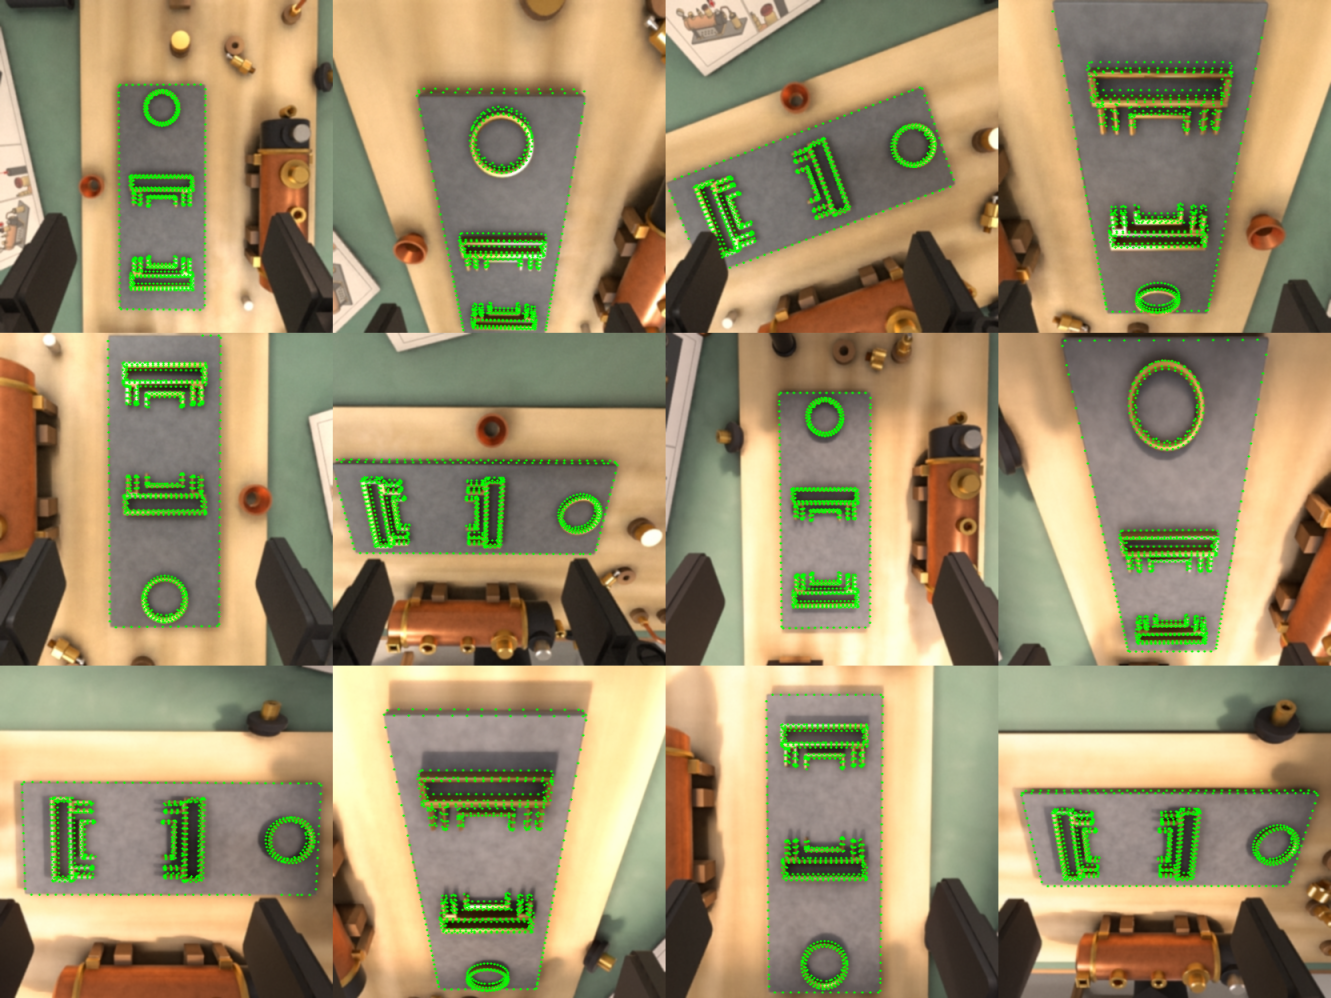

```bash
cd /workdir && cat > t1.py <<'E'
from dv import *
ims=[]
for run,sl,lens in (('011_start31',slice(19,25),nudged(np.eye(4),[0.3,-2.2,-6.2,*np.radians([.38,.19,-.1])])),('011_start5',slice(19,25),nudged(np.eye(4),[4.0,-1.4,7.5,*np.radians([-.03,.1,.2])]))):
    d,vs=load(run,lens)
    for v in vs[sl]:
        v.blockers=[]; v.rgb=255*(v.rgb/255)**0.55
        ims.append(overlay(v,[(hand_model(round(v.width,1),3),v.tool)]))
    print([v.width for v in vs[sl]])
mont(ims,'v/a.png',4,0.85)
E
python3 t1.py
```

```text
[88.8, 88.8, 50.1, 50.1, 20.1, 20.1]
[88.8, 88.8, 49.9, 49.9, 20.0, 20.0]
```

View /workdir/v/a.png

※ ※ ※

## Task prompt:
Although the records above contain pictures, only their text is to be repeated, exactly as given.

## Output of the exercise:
```bash
cd /workdir && cat > t1.py <<'E'
from dv import *
ims=[]
for run,sl,lens in (('011_start31',slice(19,25),nudged(np.eye(4),[0.3,-2.2,-6.2,*np.radians([.38,.19,-.1])])),('011_start5',slice(19,25),nudged(np.eye(4),[4.0,-1.4,7.5,*np.radians([-.03,.1,.2])]))):
    d,vs=load(run,lens)
    for v in vs[sl]:
        v.blockers=[]; v.rgb=255*(v.rgb/255)**0.55
        ims.append(overlay(v,[(hand_model(round(v.width,1),3),v.tool)]))
    print([v.width for v in vs[sl]])
mont(ims,'v/a.png',4,0.85)
E
python3 t1.py
```

```text
[88.8, 88.8, 50.1, 50.1, 20.1, 20.1]
[88.8, 88.8, 49.9, 49.9, 20.0, 20.0]
```

View /workdir/v/a.png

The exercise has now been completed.